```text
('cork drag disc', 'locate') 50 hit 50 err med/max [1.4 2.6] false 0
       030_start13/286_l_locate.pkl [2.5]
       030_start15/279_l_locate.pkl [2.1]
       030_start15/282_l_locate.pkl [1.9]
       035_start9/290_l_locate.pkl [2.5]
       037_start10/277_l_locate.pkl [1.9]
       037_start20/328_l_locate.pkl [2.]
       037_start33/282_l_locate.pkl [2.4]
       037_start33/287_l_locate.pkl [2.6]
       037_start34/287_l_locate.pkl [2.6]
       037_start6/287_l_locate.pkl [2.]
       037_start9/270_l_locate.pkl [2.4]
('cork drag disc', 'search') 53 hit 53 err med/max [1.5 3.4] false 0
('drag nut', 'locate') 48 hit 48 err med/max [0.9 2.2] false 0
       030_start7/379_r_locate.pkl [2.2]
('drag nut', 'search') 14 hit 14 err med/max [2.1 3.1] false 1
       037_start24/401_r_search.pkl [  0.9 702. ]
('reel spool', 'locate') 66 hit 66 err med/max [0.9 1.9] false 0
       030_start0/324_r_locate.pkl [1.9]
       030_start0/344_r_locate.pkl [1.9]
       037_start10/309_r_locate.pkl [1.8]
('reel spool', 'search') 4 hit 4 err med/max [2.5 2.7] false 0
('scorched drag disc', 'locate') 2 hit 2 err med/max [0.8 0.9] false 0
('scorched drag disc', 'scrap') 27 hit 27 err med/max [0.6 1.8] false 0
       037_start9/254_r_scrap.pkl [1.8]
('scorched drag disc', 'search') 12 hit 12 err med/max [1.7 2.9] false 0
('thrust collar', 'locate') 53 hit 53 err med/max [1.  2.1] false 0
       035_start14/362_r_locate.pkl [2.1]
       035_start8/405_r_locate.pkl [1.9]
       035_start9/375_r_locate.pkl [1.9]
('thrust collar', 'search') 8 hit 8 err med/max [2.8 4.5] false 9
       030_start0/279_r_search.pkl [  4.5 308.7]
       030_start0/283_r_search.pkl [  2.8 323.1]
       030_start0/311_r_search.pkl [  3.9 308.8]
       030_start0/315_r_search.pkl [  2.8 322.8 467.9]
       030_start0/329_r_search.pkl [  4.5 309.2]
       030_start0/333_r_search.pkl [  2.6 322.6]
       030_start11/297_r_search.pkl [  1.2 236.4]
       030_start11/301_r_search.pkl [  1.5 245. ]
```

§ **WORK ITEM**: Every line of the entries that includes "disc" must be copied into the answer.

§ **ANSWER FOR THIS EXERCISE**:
('cork drag disc', 'locate') 50 hit 50 err med/max [1.4 2.6] false 0
('cork drag disc', 'search') 53 hit 53 err med/max [1.5 3.4] false 0
('scorched drag disc', 'locate') 2 hit 2 err med/max [0.8 0.9] false 0
('scorched drag disc', 'scrap') 27 hit 27 err med/max [0.6 1.8] false 0
('scorched drag disc', 'search') 12 hit 12 err med/max [1.7 2.9] false 0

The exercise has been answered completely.